Subject: Re: [harryproa] mast bury
From: "Peter Southwood" <peter.southwood@telkomsa.net>
Date: 1/26/2007, 3:41 AM
To:
Reply-to:
harryproa@yahoogroups.com.au

The short answer is no, but the loads are inversely proportional to the bury. Less bury, higher loads.It is possible to engineer a rig where the mast has no bury at all and is bonded onto a flange mounted on the deck.
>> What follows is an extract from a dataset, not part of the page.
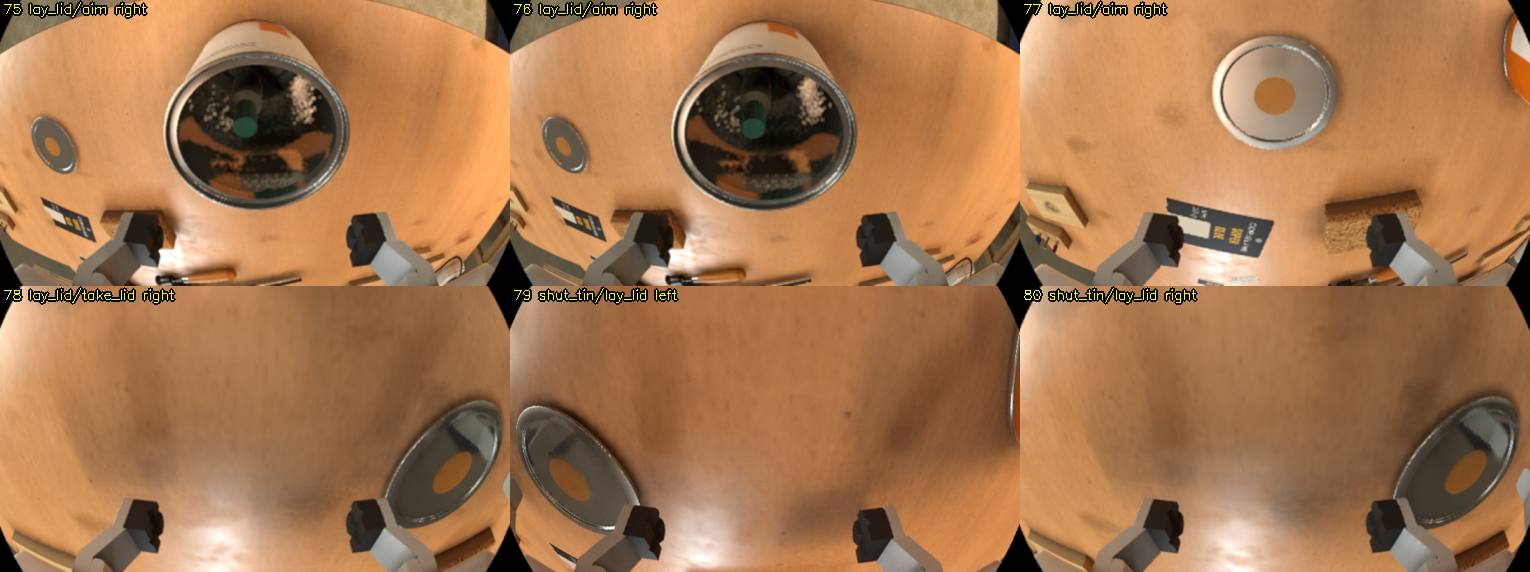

Something like this was done about 20 years ago by Richard Glanville (here my memory may fail me, so dont quote me on this) If I remember correctly the monohull "Nissan Skyline" had an unstayed rotating wing mast on a stub axle which had a flange attached to the deck by rails and could be moved fore and aft for balance. a lot of carbon rovings were involved, and the flange was a fairly massive piece of structural laminate, but it crossed oceans.
Cheers,
Peter
----- Original Message -----
From: Phil Keck
To: harryproa@yahoogroups.com.au
Sent: Thursday, January 25, 2007 10:42 PM
Subject: [harryproa] mast bury

On an unstayed rig, is there a rule of thumb on how much bury you need for a given length of mast?
I read on this page:
that "The minimum "immersion" of mast into cabin is about 1 in 7 ie a 35' high mast needs 5' of bury."  Do you really need that much?  What's the bury on elementarry?